Kaldırımda yürürken apartmanın tepesinden önüme demir blok gibi bir şey düştü, bir iki adımla kurtardım. Bilmiyorum böyle şeylere inanır mısınız ama iki dakika önce bir sokak müzisyeninin önünde durup para attım, o vakti harcamasaydım kafama düşmüştü.
Bir defa da virajlı ve uçurumlu bir yolda arabanın kontrolünü kaybettim, panikleyip toparlayamasaydım gitmiştim.
Sözde öz annem uyuyordu, yaşım küçüktü su istediğimi hatırlıyorum anne su, anne susadım vermediğinde kendi başıma çözümler arıyordum baktım ki hiçbir yere ulaşamıyorum o zaman gözüm kasar suyu, çamaşır suyu, tuz ruhu ne derseniz şişesi takıldı o anki susamış halimle sevinerek gidip şişeyi açtığımı koklayıp: AAA kola almışlar diye kafama diktiğimi hatırlıyorum kan kustuğumu daha sonra sedyede gittiğimi ağzımdaki torbayı ve hala kan kusuşumu hatırlıyorum ölmedim şükür ama yaşadıklarım karşısında keşke ölseydim deyip ölmeye çalışıyorum.
10 defa araba çarpıyodu (Direksiyonu sağa ya da sola kırmasalardı 10 defa araba çarpmış olacaktı) . Okuldaki elektrik trafosuna kafa attım (Nasıl oldu sormayın hiç).

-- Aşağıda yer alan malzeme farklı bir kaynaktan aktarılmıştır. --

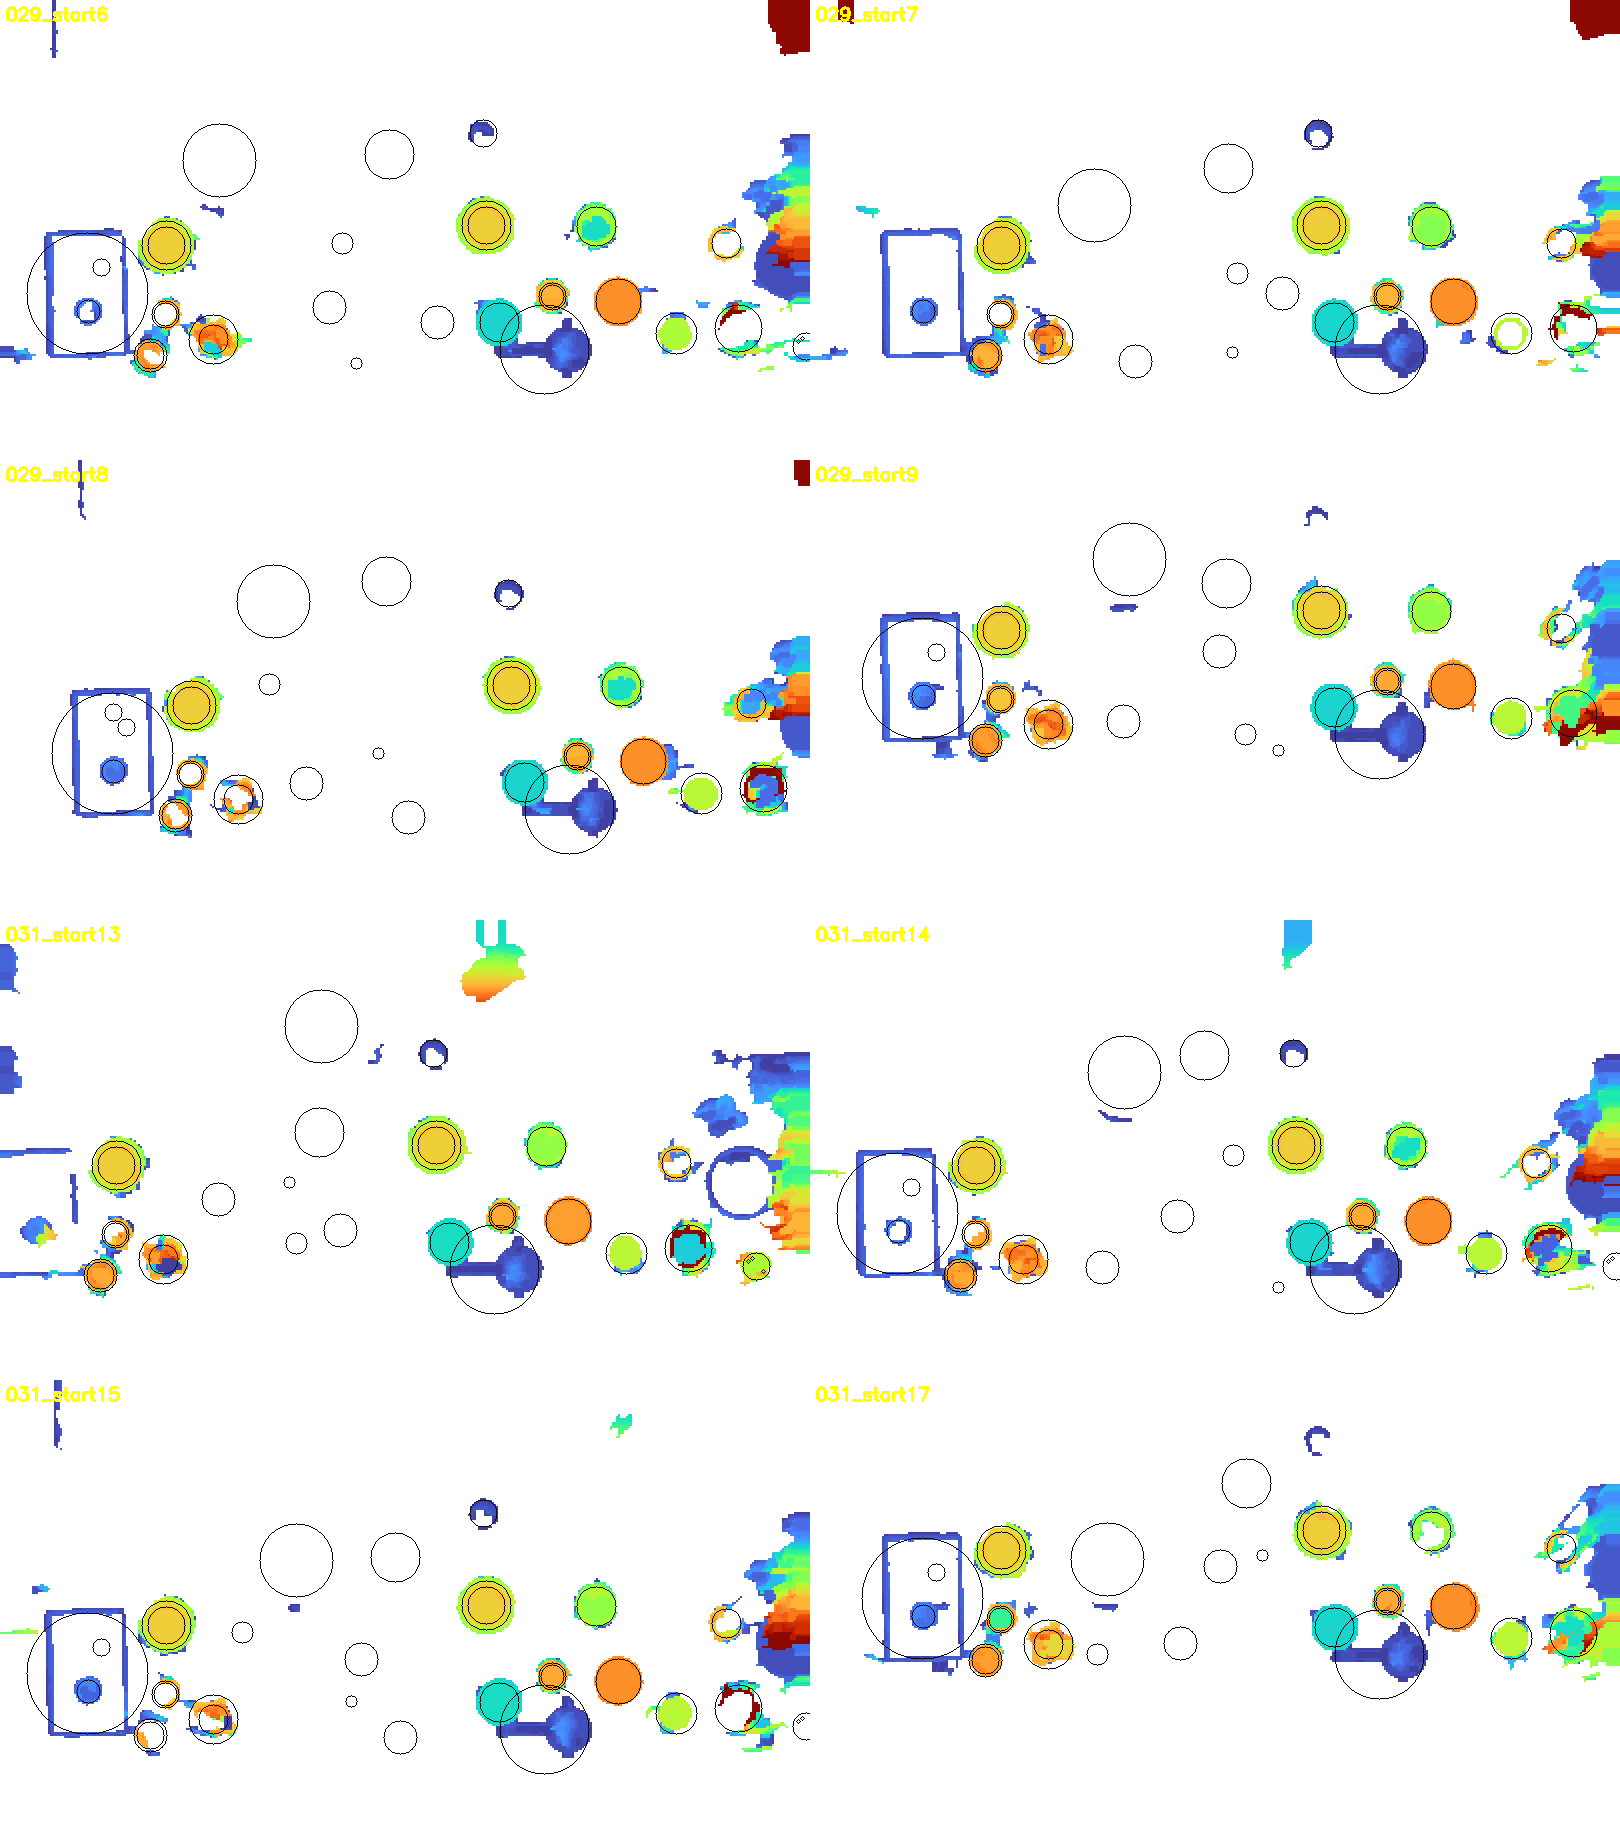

Obsesif bir insanım, sokağa çıkmadan her adımımı düşünüyorum ve birden fazla kez yol değiştiriyorum. Sanki her an birisi beni silahla vuracak, bıçaklayacak veya kafama bir şey düşecek gibi sokakta gidiyorum. Bu sayede başıma bu güne kadar hiçbir şey gelmedi. Türkiye burası, çok iyi bir yerde yaşasanız bile hepsi çok yüksek ihtimal dahilinde.